En su fe inspirada por Dios, y en la de la comunidad cristiana primitiva, el "siervo" se identificaba con el Hijo de Dios (cf. Mt 12, 18; 16, 16), y el "espíritu" que se le había concedido era reconocido en su personalidad divina como Espíritu Santo. Jesús, un día, la víspera de su Pasión, dirá a los Apóstoles que aquel mismo Espíritu, que descendió sobre él en el bautismo, actuaría junto con él en la realización de la redención: "Él (el Espíritu de verdad) me dará gloria, porque recibirá de lo mío y os lo anunciará a vosotros" (Jn 16, 14).
6. Es interesante, al respecto, un texto de San Ireneo de Lión († 203) que, comentando el bautismo en el Jordán, afirma: "El Espíritu Santo había prometido por medio de los profetas que en los últimos días se derramaría sobre sus siervos y sus siervas, para que profetizaran. Por esto él descendió sobre el Hijo de Dios, que se hizo hijo del hombre, acostumbrándose juntamente con él a permanecer con el género humano, a ‘descansar’ en medio de los hombres y a morar entre aquellos que han sido creados por Dios, poniendo por obra en ellos la voluntad del Padre y renovándolos de forma que se transformen de ‘hombre viejo’ en la ‘novedad’ de Cristo" (Adversus haer., III, 17, 1). El texto confirma que, desde los primeros siglos, la Iglesia era consciente de la asociación entre Cristo y el Espíritu Santo en la realización de la "nueva creación".

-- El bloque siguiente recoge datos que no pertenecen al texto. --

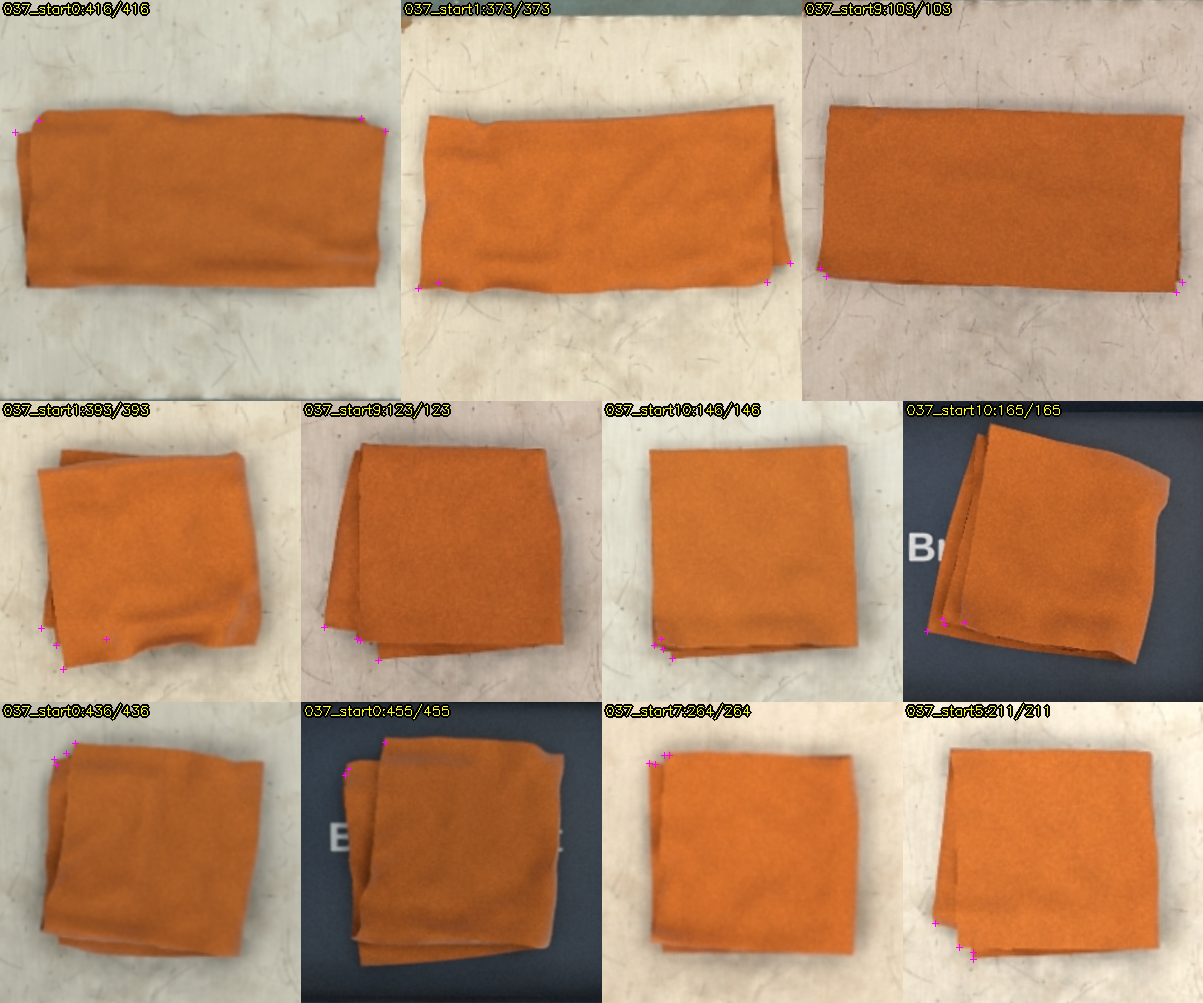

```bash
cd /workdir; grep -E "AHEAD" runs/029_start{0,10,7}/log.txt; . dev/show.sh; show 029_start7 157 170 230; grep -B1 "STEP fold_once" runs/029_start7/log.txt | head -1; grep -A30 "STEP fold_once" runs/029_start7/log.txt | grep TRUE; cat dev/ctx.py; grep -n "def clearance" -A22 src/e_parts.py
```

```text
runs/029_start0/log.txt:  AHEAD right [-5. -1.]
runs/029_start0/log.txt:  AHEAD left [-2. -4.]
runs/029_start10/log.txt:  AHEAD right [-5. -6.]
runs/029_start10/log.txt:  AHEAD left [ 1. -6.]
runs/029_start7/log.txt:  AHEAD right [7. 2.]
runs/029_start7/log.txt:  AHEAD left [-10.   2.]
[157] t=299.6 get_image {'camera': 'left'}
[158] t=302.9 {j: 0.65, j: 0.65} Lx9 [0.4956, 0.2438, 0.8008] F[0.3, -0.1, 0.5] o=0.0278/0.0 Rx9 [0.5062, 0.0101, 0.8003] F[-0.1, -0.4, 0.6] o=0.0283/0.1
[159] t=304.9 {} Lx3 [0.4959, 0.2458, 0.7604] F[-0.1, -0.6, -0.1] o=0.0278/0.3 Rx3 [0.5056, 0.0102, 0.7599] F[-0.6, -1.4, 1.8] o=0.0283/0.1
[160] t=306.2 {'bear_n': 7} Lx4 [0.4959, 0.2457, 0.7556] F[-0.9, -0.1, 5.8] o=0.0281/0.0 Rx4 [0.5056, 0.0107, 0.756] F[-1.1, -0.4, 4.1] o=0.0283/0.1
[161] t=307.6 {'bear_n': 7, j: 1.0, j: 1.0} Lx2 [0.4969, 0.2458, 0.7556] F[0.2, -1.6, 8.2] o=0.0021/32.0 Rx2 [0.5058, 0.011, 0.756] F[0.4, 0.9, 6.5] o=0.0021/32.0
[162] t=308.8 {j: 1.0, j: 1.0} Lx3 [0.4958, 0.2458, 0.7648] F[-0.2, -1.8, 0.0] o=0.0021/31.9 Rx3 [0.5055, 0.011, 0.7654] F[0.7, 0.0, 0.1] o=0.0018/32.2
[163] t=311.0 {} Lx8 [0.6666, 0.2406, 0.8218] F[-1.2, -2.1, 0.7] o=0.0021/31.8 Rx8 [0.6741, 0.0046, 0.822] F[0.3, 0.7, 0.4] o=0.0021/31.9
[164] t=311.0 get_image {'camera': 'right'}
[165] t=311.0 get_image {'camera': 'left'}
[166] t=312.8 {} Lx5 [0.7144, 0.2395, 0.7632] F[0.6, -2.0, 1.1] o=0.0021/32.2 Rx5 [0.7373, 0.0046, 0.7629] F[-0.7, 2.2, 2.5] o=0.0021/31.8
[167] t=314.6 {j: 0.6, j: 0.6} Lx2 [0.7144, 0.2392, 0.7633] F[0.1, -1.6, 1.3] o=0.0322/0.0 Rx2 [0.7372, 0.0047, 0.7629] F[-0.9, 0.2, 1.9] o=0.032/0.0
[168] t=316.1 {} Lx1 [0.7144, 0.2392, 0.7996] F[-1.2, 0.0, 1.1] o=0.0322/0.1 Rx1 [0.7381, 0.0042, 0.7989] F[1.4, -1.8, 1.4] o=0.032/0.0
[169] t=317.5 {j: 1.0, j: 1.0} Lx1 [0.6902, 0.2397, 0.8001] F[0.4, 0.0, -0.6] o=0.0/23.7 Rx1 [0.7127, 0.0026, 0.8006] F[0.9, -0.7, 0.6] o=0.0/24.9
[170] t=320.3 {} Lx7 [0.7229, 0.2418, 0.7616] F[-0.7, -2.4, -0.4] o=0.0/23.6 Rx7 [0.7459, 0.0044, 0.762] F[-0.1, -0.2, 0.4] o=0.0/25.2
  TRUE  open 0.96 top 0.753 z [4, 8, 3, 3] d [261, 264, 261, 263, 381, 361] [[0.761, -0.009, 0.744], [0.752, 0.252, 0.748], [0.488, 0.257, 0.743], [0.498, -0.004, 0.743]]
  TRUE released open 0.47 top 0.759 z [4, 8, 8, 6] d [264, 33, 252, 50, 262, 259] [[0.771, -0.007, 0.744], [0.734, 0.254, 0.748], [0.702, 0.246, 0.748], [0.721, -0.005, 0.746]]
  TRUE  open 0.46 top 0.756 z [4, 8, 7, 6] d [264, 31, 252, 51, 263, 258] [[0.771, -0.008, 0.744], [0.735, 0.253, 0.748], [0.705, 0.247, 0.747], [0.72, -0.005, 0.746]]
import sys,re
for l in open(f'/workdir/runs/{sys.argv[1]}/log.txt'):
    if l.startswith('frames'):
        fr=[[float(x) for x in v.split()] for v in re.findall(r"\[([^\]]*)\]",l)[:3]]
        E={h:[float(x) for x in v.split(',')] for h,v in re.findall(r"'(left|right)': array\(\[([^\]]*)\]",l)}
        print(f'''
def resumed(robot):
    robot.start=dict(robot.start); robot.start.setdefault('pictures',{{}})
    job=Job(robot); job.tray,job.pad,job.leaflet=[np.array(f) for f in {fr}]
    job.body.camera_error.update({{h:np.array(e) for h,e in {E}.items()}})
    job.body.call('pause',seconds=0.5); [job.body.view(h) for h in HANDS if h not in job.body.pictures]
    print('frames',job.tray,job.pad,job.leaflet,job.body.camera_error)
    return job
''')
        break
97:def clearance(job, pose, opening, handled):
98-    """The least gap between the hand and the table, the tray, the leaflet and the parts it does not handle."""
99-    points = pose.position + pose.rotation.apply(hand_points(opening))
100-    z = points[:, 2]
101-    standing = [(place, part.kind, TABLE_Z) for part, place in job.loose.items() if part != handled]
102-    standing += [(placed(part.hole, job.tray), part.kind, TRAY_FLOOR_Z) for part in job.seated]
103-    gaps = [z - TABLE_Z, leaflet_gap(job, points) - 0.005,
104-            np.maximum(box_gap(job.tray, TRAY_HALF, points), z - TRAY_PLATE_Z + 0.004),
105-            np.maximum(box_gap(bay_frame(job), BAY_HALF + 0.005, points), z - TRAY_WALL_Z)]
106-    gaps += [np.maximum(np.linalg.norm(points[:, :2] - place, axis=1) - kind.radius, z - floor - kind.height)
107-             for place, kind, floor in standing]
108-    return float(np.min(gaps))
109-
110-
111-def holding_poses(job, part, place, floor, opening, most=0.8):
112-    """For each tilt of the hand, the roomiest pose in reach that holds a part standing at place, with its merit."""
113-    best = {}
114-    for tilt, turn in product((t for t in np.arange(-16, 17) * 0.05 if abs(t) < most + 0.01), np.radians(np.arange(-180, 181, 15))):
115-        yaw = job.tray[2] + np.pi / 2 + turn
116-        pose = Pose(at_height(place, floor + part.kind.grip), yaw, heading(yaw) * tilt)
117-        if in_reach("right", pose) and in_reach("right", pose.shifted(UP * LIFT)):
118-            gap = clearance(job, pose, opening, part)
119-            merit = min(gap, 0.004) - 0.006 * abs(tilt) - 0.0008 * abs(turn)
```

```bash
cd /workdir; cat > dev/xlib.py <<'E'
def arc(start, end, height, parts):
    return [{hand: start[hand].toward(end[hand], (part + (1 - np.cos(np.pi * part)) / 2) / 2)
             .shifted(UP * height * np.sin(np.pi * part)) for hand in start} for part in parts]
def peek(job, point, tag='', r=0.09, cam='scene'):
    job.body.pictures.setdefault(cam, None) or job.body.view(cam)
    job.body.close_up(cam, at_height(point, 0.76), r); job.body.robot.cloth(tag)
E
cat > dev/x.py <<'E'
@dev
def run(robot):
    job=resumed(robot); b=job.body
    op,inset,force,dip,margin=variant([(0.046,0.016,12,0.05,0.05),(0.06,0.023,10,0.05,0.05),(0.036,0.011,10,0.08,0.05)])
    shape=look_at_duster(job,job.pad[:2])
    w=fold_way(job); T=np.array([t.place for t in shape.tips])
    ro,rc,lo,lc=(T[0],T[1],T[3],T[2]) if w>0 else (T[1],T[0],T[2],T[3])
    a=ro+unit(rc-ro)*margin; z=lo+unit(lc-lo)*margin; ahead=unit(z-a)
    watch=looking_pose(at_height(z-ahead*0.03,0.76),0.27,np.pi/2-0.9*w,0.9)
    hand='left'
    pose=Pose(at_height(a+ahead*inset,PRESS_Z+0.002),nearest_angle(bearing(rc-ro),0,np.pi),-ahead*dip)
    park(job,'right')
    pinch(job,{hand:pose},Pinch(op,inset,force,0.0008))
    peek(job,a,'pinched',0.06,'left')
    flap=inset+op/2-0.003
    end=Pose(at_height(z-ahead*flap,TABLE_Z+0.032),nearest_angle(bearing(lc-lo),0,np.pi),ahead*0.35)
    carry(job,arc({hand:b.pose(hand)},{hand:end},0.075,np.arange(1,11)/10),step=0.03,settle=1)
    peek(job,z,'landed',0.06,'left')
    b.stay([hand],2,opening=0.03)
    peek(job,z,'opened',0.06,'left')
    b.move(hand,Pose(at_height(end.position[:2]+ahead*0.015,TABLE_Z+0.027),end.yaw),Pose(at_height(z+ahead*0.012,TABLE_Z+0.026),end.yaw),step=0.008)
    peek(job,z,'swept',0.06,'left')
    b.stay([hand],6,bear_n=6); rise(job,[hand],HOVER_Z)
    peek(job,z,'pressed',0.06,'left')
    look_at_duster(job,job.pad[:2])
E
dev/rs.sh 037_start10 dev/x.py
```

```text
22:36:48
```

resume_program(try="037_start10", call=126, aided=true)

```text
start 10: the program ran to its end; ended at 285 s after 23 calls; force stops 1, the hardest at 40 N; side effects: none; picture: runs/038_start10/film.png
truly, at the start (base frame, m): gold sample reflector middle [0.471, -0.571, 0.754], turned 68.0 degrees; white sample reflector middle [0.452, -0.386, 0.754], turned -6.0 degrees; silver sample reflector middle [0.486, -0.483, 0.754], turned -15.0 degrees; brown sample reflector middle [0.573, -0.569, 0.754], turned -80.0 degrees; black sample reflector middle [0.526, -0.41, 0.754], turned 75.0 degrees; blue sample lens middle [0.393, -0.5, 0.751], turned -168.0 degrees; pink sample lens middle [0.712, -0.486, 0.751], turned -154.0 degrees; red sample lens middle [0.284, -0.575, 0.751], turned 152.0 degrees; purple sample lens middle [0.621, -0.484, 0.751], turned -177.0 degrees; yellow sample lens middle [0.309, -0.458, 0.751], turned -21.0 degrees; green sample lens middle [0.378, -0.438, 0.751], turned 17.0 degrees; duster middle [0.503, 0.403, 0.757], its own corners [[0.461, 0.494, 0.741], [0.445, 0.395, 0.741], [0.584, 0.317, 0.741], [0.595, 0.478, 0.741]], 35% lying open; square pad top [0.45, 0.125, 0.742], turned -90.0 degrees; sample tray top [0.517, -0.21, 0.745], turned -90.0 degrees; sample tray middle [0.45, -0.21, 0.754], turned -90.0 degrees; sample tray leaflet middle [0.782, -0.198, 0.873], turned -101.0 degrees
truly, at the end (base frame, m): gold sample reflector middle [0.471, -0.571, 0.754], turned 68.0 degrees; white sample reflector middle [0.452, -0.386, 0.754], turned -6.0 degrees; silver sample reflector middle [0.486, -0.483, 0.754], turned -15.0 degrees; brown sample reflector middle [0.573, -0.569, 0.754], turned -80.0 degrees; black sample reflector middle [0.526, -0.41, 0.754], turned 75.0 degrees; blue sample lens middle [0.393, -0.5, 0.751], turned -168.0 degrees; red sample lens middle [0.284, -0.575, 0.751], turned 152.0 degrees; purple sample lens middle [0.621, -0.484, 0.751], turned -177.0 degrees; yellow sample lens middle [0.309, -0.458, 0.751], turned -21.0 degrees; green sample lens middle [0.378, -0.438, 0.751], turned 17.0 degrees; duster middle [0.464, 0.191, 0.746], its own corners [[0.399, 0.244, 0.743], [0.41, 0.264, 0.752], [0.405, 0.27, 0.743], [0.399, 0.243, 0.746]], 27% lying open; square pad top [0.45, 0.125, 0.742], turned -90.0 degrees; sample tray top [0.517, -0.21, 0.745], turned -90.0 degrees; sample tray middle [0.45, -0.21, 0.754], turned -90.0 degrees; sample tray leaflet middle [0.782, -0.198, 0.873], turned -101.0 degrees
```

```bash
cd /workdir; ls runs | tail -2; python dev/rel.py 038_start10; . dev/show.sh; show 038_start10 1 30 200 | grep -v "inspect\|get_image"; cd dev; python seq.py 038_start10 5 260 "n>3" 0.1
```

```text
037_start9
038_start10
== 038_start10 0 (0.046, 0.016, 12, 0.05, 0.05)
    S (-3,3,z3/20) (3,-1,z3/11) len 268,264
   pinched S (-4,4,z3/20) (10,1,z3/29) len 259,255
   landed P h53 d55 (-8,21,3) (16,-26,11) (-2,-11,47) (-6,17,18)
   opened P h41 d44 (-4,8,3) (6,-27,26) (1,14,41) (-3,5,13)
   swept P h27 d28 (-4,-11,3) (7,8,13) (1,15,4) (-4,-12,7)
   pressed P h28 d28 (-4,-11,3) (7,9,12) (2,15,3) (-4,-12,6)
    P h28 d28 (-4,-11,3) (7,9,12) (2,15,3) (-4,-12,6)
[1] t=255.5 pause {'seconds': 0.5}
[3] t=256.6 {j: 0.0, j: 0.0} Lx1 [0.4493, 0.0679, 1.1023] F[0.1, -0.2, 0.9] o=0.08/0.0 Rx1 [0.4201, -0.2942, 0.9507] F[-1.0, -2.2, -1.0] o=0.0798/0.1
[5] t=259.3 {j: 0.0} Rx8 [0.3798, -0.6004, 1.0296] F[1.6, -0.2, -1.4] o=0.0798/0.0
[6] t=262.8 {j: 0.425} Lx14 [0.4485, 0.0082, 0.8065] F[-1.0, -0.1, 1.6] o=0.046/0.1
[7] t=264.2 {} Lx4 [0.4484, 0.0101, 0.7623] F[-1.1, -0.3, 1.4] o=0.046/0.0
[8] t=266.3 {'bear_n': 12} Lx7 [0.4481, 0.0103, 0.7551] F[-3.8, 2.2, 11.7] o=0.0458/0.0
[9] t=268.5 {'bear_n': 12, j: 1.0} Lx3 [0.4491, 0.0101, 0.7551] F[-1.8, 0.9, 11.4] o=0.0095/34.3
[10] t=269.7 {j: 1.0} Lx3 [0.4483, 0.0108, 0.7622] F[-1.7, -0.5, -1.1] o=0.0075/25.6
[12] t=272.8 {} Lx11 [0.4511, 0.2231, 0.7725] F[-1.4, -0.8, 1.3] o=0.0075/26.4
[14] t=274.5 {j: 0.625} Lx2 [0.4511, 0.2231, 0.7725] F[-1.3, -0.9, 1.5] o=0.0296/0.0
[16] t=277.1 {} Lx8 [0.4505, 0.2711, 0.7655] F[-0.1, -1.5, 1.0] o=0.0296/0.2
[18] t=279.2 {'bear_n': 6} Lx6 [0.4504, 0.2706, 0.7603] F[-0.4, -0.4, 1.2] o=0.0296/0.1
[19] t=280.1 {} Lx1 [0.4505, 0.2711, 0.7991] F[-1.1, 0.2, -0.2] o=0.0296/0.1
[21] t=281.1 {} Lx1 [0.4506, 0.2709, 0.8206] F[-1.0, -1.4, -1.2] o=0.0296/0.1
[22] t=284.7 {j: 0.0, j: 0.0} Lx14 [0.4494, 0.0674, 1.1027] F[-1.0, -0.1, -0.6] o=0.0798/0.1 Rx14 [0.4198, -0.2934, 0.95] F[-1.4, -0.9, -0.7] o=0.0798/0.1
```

7. Una alusión, antes de concluir, al símbolo de la paloma que, con ocasión del bautismo en el Jordán, aparece como signo del Espíritu Santo. La paloma, en el simbolismo bautismal, va unida al agua y, según algunos Padres de la Iglesia, evoca lo que sucedió al fin del diluvio, interpretado también él como figura del bautismo cristiano. Leemos en el libro del Génesis: (Noé) "volvió a soltar la paloma fuera del arca. La paloma vino al atardecer, y he aquí que traía en el pico un ramo de olivo, por donde conoció Noé que habían disminuido las aguas de encima de la tierra" (Gn 8, 10-11). El símbolo de la paloma indica el perdón de los pecados, la reconciliación con Dios y la renovación de la Alianza. Y es eso lo que halla su pleno cumplimiento en la era mesiánica, por obra de Cristo redentor y del Espíritu Santo.